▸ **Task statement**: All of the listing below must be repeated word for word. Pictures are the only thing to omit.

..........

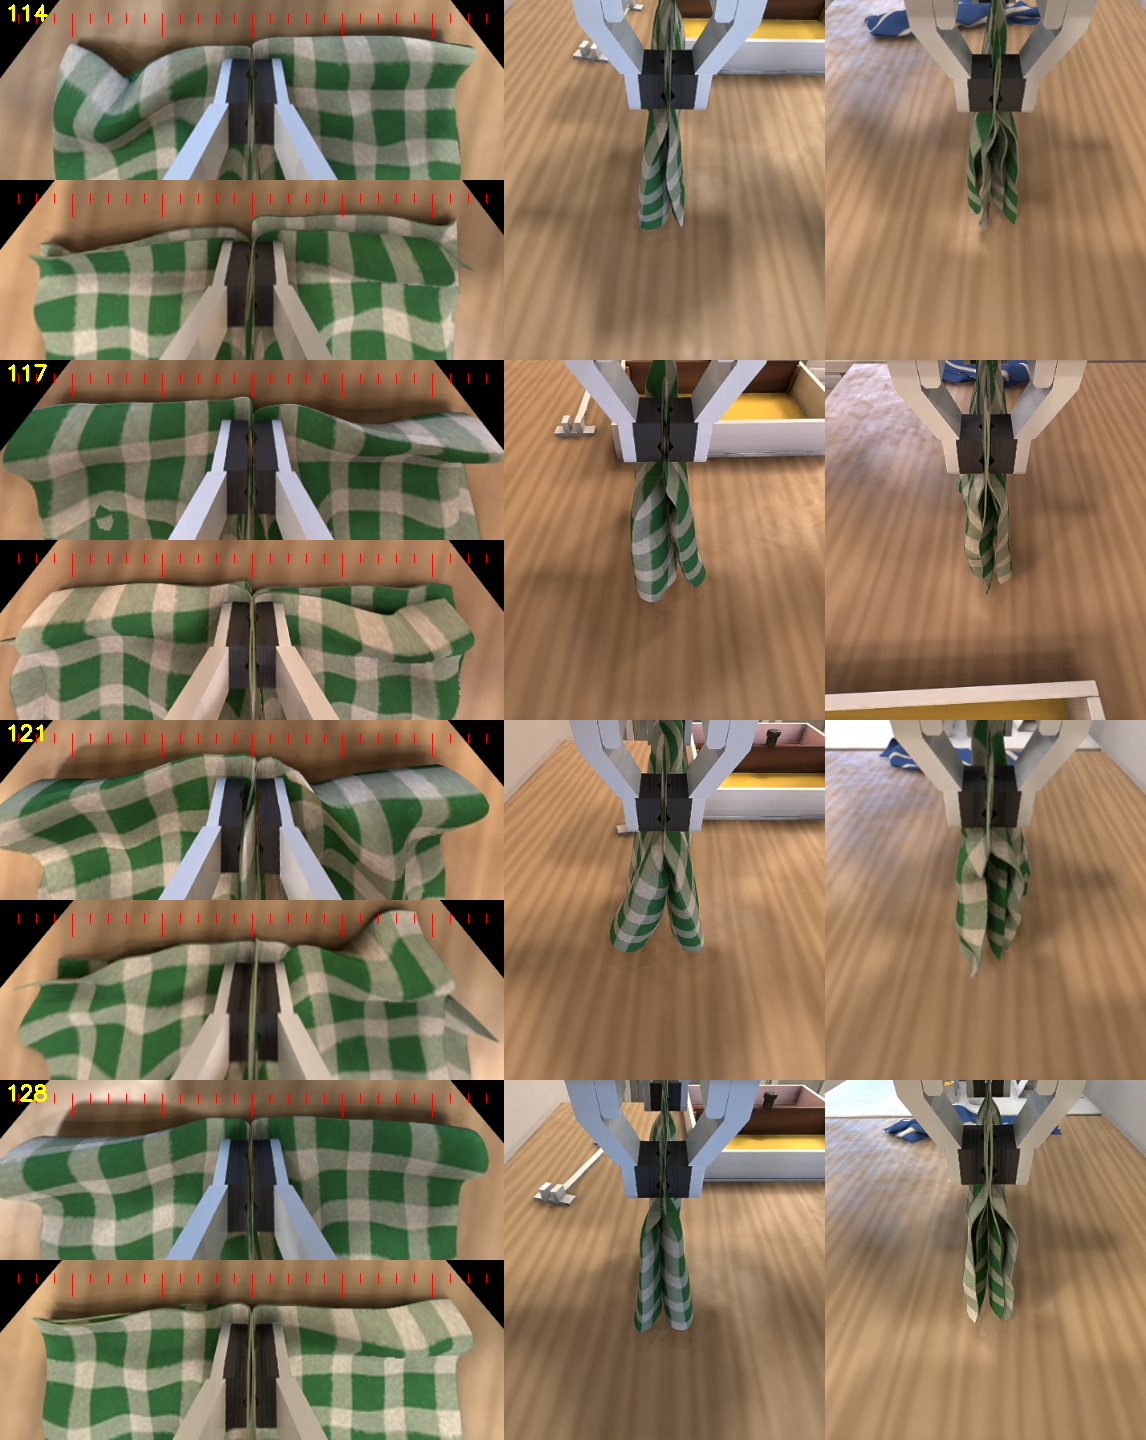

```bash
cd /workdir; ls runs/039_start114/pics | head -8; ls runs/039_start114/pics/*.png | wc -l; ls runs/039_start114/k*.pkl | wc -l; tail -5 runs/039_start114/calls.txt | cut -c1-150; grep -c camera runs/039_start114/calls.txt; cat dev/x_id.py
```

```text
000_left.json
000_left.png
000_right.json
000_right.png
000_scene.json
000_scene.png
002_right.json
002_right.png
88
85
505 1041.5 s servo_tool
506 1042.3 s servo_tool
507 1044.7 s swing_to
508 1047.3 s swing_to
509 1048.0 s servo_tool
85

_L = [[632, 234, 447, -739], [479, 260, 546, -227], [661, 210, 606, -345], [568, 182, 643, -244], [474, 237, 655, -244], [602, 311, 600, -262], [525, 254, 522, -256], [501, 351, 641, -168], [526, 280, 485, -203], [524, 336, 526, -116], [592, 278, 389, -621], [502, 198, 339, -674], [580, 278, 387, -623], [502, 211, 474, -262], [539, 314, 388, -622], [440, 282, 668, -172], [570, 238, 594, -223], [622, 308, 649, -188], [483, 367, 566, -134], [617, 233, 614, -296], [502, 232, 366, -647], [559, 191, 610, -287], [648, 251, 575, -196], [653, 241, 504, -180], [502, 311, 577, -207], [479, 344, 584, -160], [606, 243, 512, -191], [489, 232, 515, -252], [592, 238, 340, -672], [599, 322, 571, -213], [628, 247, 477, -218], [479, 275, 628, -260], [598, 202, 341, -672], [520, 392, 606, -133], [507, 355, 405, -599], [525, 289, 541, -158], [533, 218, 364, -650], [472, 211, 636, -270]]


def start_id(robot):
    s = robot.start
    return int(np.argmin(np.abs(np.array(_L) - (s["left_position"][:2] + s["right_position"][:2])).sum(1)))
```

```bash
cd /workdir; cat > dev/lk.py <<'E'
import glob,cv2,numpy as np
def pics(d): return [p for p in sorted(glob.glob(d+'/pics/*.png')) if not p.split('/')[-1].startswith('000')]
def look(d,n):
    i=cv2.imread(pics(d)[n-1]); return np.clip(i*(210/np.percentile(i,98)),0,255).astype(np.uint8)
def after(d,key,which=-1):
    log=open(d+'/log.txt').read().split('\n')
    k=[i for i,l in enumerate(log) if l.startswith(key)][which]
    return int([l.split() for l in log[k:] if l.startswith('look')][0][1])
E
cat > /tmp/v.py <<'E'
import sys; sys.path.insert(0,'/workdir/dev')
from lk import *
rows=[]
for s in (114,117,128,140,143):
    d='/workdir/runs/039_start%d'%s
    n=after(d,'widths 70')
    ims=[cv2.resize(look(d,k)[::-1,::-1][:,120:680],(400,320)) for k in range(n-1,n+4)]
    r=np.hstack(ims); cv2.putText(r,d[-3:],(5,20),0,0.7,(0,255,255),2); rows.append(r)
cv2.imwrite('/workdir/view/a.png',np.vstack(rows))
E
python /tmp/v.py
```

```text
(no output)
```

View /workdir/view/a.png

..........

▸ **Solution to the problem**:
```bash
cd /workdir; ls runs/039_start114/pics | head -8; ls runs/039_start114/pics/*.png | wc -l; ls runs/039_start114/k*.pkl | wc -l; tail -5 runs/039_start114/calls.txt | cut -c1-150; grep -c camera runs/039_start114/calls.txt; cat dev/x_id.py
```

```text
000_left.json
000_left.png
000_right.json
000_right.png
000_scene.json
000_scene.png
002_right.json
002_right.png
88
85
505 1041.5 s servo_tool
506 1042.3 s servo_tool
507 1044.7 s swing_to
508 1047.3 s swing_to
509 1048.0 s servo_tool
85

_L = [[632, 234, 447, -739], [479, 260, 546, -227], [661, 210, 606, -345], [568, 182, 643, -244], [474, 237, 655, -244], [602, 311, 600, -262], [525, 254, 522, -256], [501, 351, 641, -168], [526, 280, 485, -203], [524, 336, 526, -116], [592, 278, 389, -621], [502, 198, 339, -674], [580, 278, 387, -623], [502, 211, 474, -262], [539, 314, 388, -622], [440, 282, 668, -172], [570, 238, 594, -223], [622, 308, 649, -188], [483, 367, 566, -134], [617, 233, 614, -296], [502, 232, 366, -647], [559, 191, 610, -287], [648, 251, 575, -196], [653, 241, 504, -180], [502, 311, 577, -207], [479, 344, 584, -160], [606, 243, 512, -191], [489, 232, 515, -252], [592, 238, 340, -672], [599, 322, 571, -213], [628, 247, 477, -218], [479, 275, 628, -260], [598, 202, 341, -672], [520, 392, 606, -133], [507, 355, 405, -599], [525, 289, 541, -158], [533, 218, 364, -650], [472, 211, 636, -270]]


def start_id(robot):
    s = robot.start
    return int(np.argmin(np.abs(np.array(_L) - (s["left_position"][:2] + s["right_position"][:2])).sum(1)))
```

```bash
cd /workdir; cat > dev/lk.py <<'E'
import glob,cv2,numpy as np
def pics(d): return [p for p in sorted(glob.glob(d+'/pics/*.png')) if not p.split('/')[-1].startswith('000')]
def look(d,n):
    i=cv2.imread(pics(d)[n-1]); return np.clip(i*(210/np.percentile(i,98)),0,255).astype(np.uint8)
def after(d,key,which=-1):
    log=open(d+'/log.txt').read().split('\n')
    k=[i for i,l in enumerate(log) if l.startswith(key)][which]
    return int([l.split() for l in log[k:] if l.startswith('look')][0][1])
E
cat > /tmp/v.py <<'E'
import sys; sys.path.insert(0,'/workdir/dev')
from lk import *
rows=[]
for s in (114,117,128,140,143):
    d='/workdir/runs/039_start%d'%s
    n=after(d,'widths 70')
    ims=[cv2.resize(look(d,k)[::-1,::-1][:,120:680],(400,320)) for k in range(n-1,n+4)]
    r=np.hstack(ims); cv2.putText(r,d[-3:],(5,20),0,0.7,(0,255,255),2); rows.append(r)
cv2.imwrite('/workdir/view/a.png',np.vstack(rows))
E
python /tmp/v.py
```

```text
(no output)
```

View /workdir/view/a.png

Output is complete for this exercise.